Previous studies have shown that progression-free survival was better with gross total resection (GTR) compared to STR and biopsy but type of excision had no influence on the overall survival.[4] PXA, grade 2 tumors could be followed with serial imaging to avoid chemoradiotherapy following GTR. Whereas recurrences or less than GTR necessitates adjuvant focal radiotherapy.[4]
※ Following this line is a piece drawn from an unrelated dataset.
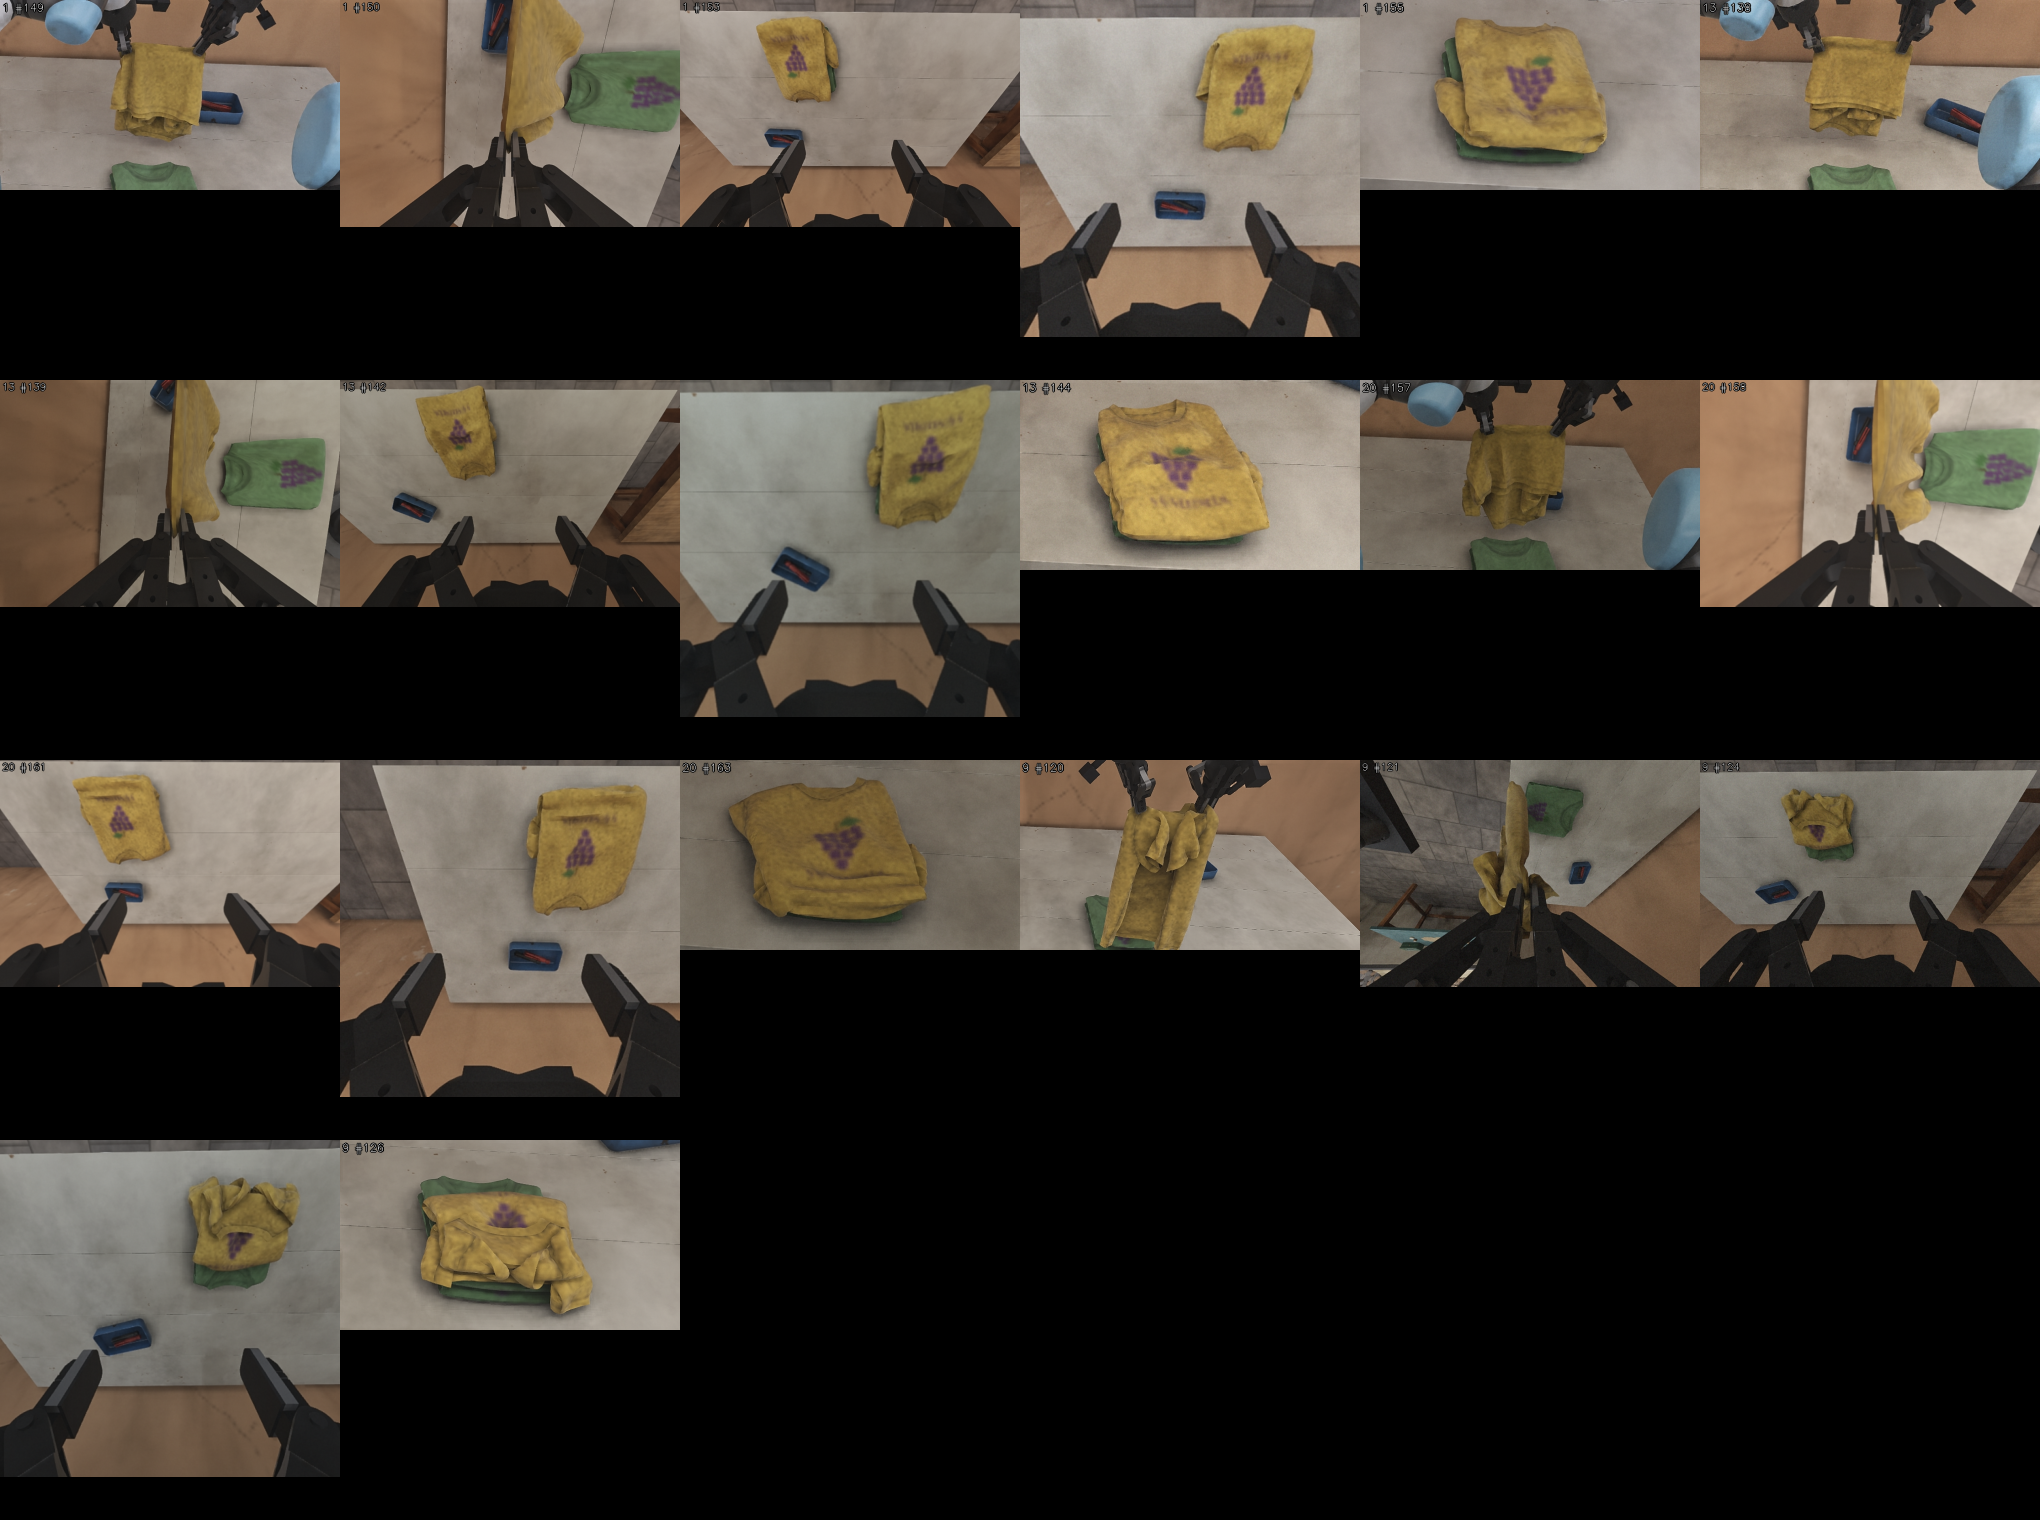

Although PXA, grade 3 tumors are managed with maximal-safe resection, and chemo-radiotherapy,[3] it tends to progress in many cases. Disseminated diseases are treated with multimodal therapies including surgical resection for reducing the tumor bulk, followed by craniospinal radiotherapy and chemotherapy.
An in vitro study has shown that temozolomide effectively reduces viability of cells in PXA, grade 3.[9] Targeted therapy against BRAF mutations is also adopted.[8] BRAFV600E-mutated PXA, grade 3 tumor has shown response with vemurafenib and dabrafenib.
In summary, present case of PXA, grade 3 has shown an aggressive clinical course with rapid deterioration and CSF dissemination, awareness of which would help to prognosticate and counsel the parents. It is also advisable to get routine baseline imaging of entire neuraxis and aggressively manage such case at the earliest. Reporting a greater number of such cases in the literature will reveal natural course of the disease and may help to reconsider its grading in the future.